Without resurgent highway travel, China’s demand for gasoline is going to be muted, leaving demand for aviation fuel. Moreover, the travel sector with the best improvement has been rail traffic—and China’s extensive high-speed rail network is powered by electricity, and China’s principal fossil fuel for power generation is coal, not oil.
China may see greater demand for aviation fuel, but at the present time that is the only demand leading to increased crude demand.
China Freight Traffic Is A Different Picture Entirely
Yet we should also remember that travel involves more than just passengers. Freight has to move around the country as well, and the freight picture for China is not nearly as optimistic.
Overall, China’s freight volumes are have yet to reach their pre-pandemic peaks. Even more disconcerting, overall freight volumes plateaued earlier this year and have yet to show any serious sign of rising above that plateau.
Air freight has shown considerable growth during the first few months of 2023, but it appears to have peaked, and the only other freight sector that has shown significant growth in 2023 is waterway traffic, and both air freight and water freight carry only a fraction of China’s overall freight tonnage. Trucking is the prime mover of freight volumes in China, and trucking has shown no growth since early spring.
Air freight peaked in May. Rail freight peaked in March.Trucking plateaued also in March.
However, when we look at the broader metric of ton-kilometers, accounting not just for freight tonnage but distance transported, there has been no real growth in total freight activity since the end of 2021.
Notably, air freight is a negligible fraction of total freight volume measured by ton-kilometers.
For China’s travel sector to contribute significantly to China’s oil demand, there needs to be more growth than in just civilian air travel.

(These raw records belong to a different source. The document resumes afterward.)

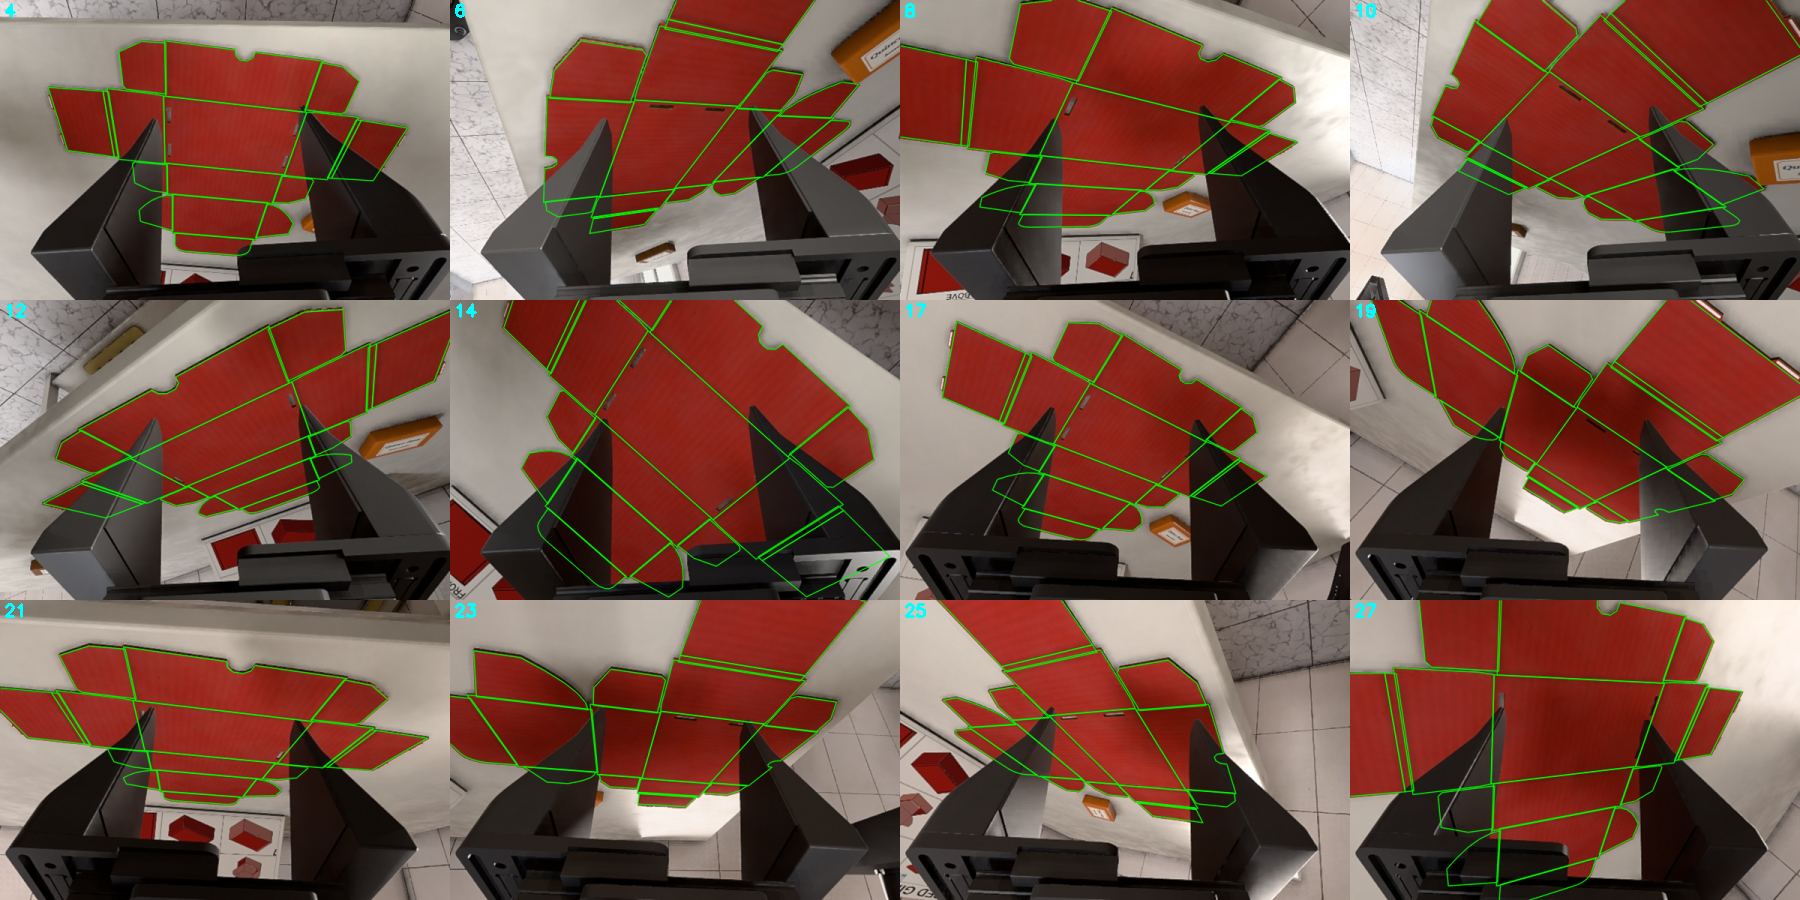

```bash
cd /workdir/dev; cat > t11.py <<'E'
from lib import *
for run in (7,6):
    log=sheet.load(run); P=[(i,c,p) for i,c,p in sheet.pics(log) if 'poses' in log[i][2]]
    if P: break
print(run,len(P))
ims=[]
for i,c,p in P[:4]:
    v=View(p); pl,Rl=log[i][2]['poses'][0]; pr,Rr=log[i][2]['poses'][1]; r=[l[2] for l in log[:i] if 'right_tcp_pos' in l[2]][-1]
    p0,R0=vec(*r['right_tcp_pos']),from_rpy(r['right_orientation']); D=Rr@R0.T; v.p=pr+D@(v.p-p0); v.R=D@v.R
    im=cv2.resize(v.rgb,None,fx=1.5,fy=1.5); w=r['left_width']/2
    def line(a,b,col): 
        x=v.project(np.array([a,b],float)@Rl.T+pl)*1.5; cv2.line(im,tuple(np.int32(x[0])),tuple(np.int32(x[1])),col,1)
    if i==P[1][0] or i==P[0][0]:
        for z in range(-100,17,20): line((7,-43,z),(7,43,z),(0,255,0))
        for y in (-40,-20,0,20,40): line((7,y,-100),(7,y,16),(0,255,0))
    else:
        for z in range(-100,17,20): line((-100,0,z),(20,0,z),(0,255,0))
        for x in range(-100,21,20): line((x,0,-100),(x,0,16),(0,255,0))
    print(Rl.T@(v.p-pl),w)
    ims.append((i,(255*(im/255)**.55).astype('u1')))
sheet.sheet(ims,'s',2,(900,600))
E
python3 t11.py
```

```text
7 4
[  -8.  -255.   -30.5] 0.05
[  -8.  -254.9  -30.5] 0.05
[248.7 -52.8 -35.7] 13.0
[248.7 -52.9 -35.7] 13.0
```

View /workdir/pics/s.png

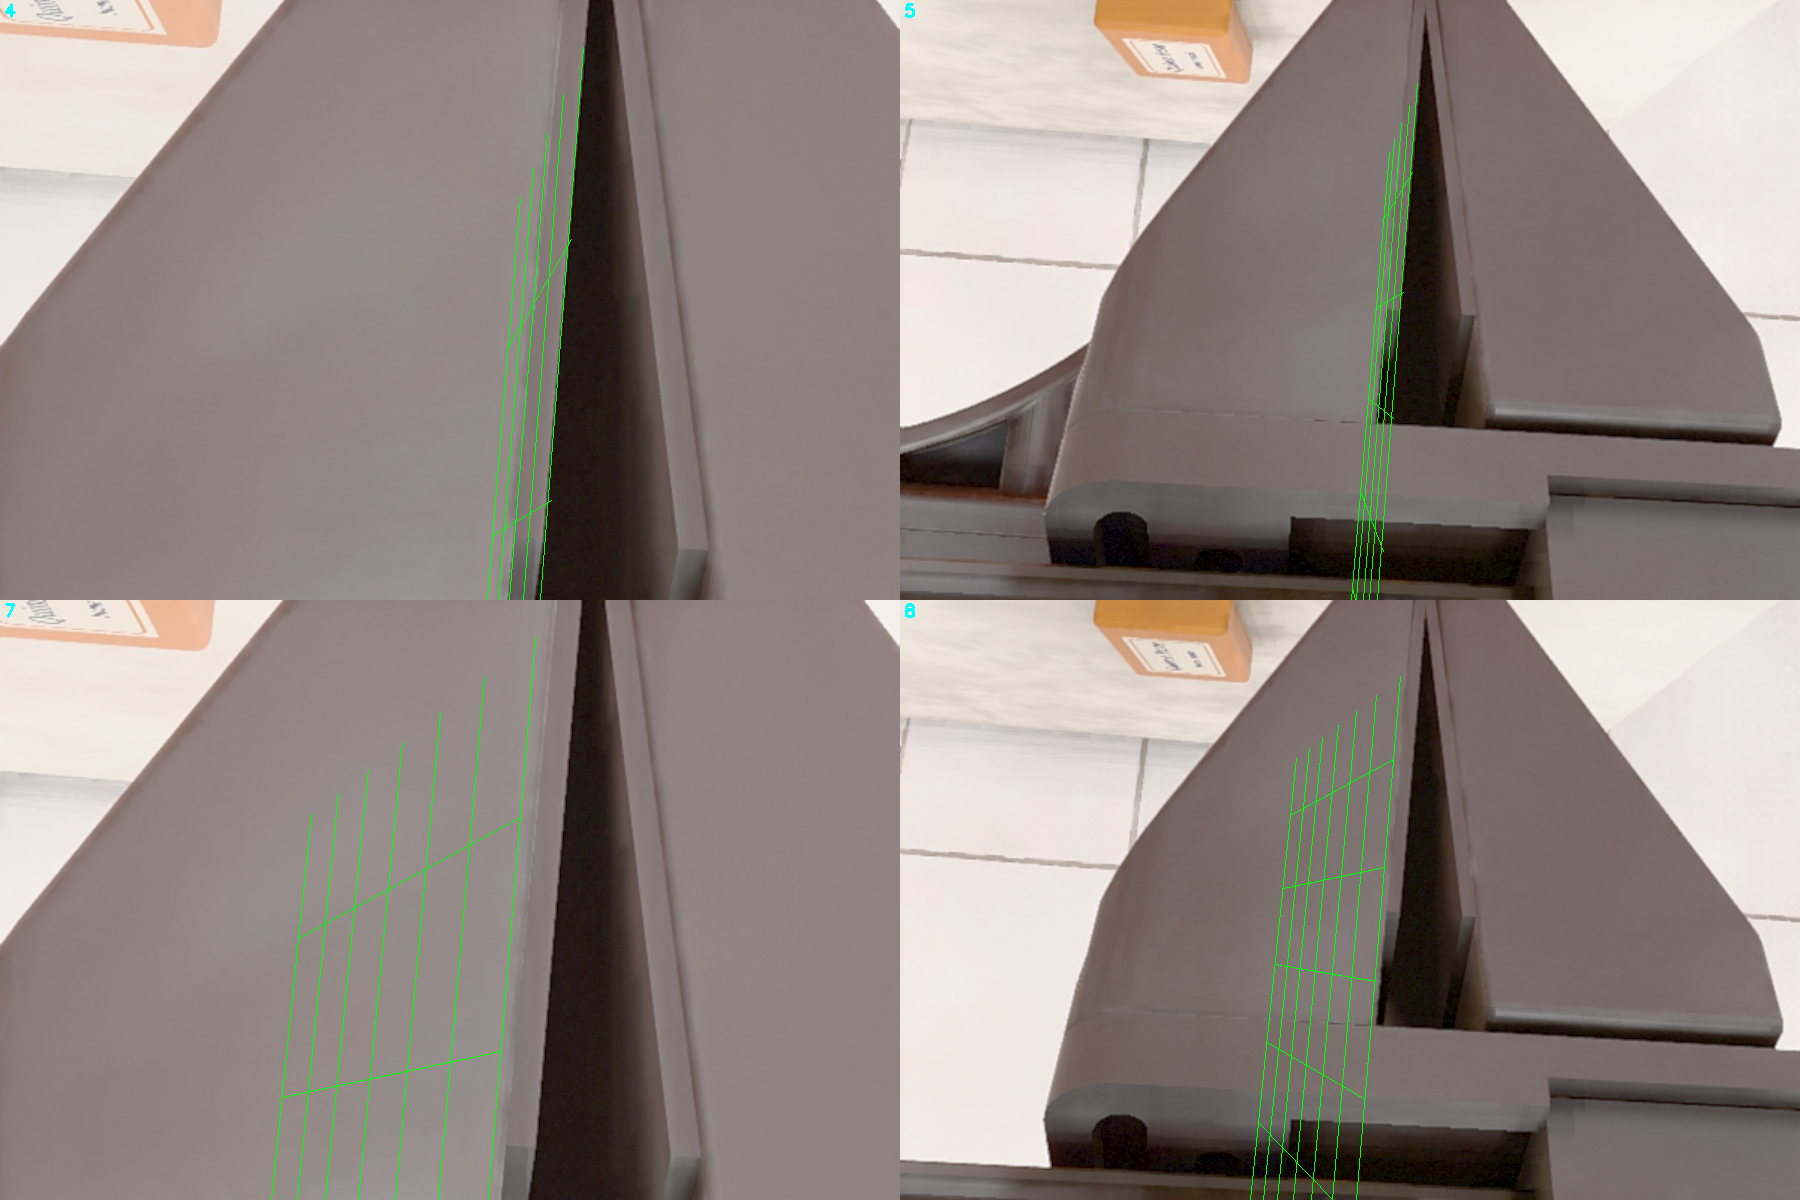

Air Travel Just Not Enough
While as a percentage of overall travel, air travel has been rising in recent years, the travel sector that has risen the most is rail traffic. Highway traffic has been steadily declining as a percentage of overall travel.
In terms of freight volumes, aviation is not even a significant factor, and, for the most part, there have not been any appreciable shifts in freight mode composition.
While there is growth in China’s civil passenger aviation, that is the only area of travel and freight which is poised to contribute to fuel and thus oil demand.
With freight volumes largely stagnant, with highway passenger traffic very much on the decline, and with the transition going mainly not to aviation but to rail, the forward prognosis for travel-related demand for oil in China is simply not all that great. The trends simply are not there.
If we look at freight tonnage rather than people, there is no trend which leads to increased demand for oil.
China is looking at increased power demand from the growth in passenger rail, but as power generation most likely means more coal burning rather than more oil, that incremental power demand is not likely to produce much incremental oil demand.
The oil bulls are looking for a sharp increase in China’s oil demand to push oil prices even higher now that the OPEC+ production cuts have finally established a floor price for oil, and given OPEC the leverage to ratched the price per barrel up. Where that increased demand will appear within China’s economy is at this point something of a mystery. Contrary to the oil bulls’ expectations, China’s resurgent travel sector is not yet poised to put much upward pressure on oil prices
In order for there to be a sustained increase in the price of oil, there has to be a sustained increase in relative demand. Without progress on the demand side OPEC can only push prices up by pulling oil stocks off the market—which can only be done to a certain extent without harming overall oil revenues.
The oil bulls are hoping China is going to provide that rise in oil demand to keep up the price pressure. China’s travel surge has been the latest hopium sustaining the bulls’ narrative. However, the internal composition of that travel surge is not one that favors oil. The oil bulls will likely have to look elsewhere to find support for further increases in oil prices.